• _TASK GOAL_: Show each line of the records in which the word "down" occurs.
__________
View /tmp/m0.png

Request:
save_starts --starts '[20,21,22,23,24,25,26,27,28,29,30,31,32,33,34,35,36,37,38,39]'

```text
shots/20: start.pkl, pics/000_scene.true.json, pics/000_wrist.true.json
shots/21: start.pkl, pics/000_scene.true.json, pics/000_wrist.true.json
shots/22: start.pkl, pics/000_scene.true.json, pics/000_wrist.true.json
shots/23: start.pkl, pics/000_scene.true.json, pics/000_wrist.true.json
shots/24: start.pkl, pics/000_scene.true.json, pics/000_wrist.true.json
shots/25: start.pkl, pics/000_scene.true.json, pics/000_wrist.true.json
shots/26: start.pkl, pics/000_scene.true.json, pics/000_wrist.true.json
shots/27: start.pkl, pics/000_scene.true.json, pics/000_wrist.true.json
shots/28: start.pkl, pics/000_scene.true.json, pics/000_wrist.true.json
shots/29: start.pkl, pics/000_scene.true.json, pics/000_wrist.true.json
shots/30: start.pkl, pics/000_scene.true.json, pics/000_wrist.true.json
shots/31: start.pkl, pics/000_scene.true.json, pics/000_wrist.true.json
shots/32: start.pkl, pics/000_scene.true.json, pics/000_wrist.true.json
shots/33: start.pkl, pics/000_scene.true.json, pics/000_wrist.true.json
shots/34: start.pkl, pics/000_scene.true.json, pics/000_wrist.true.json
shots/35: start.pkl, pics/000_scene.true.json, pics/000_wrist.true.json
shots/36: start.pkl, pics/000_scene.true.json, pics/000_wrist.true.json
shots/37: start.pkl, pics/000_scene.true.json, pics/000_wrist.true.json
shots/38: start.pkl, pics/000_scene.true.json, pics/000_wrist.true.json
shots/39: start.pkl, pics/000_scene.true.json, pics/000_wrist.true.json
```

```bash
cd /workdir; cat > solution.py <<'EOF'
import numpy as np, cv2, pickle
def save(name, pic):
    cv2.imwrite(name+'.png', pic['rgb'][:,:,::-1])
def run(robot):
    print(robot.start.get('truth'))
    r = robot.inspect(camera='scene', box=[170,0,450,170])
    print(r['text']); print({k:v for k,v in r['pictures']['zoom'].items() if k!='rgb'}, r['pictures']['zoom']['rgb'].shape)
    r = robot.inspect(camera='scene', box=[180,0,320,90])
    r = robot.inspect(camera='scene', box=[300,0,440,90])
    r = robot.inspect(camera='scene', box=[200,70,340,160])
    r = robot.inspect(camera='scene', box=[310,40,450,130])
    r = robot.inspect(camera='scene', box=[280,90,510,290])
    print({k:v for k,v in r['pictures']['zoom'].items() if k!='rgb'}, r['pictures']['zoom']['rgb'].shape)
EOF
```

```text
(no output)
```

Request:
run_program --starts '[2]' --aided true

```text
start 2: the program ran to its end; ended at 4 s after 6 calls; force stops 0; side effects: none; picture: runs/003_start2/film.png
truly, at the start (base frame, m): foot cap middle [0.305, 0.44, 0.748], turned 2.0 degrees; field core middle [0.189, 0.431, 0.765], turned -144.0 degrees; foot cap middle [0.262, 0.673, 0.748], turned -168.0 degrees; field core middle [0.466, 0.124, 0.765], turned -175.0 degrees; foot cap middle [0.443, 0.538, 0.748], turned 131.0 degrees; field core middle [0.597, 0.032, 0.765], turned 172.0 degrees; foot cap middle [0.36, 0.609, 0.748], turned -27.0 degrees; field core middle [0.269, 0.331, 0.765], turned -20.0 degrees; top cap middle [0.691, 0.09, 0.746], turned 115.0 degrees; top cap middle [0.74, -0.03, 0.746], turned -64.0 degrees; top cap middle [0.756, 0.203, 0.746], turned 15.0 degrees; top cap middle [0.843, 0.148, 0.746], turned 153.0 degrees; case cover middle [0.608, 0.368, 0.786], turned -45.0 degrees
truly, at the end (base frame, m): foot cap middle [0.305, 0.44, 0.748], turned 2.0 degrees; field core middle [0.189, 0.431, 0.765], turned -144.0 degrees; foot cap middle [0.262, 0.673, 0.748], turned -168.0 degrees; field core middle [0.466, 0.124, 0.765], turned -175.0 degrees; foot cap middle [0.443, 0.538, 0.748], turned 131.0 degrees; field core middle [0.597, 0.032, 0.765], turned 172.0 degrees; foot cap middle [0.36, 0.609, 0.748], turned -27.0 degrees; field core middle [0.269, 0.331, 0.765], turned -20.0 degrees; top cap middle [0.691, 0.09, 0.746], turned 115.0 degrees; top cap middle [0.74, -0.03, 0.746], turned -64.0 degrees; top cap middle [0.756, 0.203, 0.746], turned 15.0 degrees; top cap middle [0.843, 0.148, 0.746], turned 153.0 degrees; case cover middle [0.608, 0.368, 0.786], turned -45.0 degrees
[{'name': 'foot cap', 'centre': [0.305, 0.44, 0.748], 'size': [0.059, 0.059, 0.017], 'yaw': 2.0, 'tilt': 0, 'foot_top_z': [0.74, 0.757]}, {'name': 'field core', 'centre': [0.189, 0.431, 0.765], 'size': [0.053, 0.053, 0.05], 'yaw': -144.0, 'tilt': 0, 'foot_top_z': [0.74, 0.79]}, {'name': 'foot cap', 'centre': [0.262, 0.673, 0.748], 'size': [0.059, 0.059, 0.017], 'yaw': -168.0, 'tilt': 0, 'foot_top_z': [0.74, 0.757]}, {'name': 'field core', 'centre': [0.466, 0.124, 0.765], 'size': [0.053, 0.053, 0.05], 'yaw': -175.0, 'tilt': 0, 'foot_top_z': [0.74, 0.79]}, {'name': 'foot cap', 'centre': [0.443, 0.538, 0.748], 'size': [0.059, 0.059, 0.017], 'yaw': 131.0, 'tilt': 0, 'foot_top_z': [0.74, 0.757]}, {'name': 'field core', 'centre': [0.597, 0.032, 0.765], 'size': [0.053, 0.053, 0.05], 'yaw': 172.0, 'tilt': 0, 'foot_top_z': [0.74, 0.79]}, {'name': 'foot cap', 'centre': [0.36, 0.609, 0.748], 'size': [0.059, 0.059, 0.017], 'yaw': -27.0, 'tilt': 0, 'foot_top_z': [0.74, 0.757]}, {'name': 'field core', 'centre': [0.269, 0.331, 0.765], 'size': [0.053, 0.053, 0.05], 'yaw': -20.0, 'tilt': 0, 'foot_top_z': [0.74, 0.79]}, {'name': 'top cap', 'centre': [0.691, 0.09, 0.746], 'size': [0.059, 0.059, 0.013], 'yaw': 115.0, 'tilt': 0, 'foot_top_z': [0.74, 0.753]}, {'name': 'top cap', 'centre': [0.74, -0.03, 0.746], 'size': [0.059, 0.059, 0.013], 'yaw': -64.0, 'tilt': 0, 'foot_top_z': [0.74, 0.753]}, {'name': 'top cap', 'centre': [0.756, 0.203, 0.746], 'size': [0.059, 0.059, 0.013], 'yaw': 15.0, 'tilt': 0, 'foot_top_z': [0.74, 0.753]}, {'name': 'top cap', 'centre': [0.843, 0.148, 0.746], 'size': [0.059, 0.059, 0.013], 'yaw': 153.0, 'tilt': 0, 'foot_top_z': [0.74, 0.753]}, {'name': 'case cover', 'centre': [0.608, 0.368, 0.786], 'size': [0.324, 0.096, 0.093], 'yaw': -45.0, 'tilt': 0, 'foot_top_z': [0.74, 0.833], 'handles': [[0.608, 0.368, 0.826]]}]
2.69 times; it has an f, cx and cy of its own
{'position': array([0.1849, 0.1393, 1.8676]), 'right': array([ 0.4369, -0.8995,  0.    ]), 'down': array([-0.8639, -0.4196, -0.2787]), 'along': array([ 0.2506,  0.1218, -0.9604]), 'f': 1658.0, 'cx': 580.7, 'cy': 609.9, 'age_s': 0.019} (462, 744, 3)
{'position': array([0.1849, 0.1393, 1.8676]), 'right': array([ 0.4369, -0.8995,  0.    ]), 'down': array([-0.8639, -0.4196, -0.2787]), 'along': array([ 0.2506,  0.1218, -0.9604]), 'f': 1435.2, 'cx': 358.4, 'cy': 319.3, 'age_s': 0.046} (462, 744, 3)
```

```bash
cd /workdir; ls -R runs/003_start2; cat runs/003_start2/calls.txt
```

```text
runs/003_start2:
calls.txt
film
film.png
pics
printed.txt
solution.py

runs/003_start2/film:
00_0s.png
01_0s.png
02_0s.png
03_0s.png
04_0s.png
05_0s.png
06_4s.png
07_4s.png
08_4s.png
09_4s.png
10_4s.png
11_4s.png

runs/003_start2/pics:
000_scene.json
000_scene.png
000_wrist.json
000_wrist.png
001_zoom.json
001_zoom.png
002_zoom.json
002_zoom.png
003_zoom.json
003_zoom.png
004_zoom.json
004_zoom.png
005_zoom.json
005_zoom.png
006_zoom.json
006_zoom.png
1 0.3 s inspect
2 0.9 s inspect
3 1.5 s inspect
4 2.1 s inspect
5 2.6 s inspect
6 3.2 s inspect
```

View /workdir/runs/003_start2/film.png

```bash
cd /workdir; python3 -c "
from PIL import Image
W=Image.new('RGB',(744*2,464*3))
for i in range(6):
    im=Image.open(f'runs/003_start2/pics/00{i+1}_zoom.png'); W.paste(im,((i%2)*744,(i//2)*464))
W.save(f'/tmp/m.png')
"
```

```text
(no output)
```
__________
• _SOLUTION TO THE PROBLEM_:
{'position': array([0.1849, 0.1393, 1.8676]), 'right': array([ 0.4369, -0.8995,  0.    ]), 'down': array([-0.8639, -0.4196, -0.2787]), 'along': array([ 0.2506,  0.1218, -0.9604]), 'f': 1658.0, 'cx': 580.7, 'cy': 609.9, 'age_s': 0.019} (462, 744, 3)
{'position': array([0.1849, 0.1393, 1.8676]), 'right': array([ 0.4369, -0.8995,  0.    ]), 'down': array([-0.8639, -0.4196, -0.2787]), 'along': array([ 0.2506,  0.1218, -0.9604]), 'f': 1435.2, 'cx': 358.4, 'cy': 319.3, 'age_s': 0.046} (462, 744, 3)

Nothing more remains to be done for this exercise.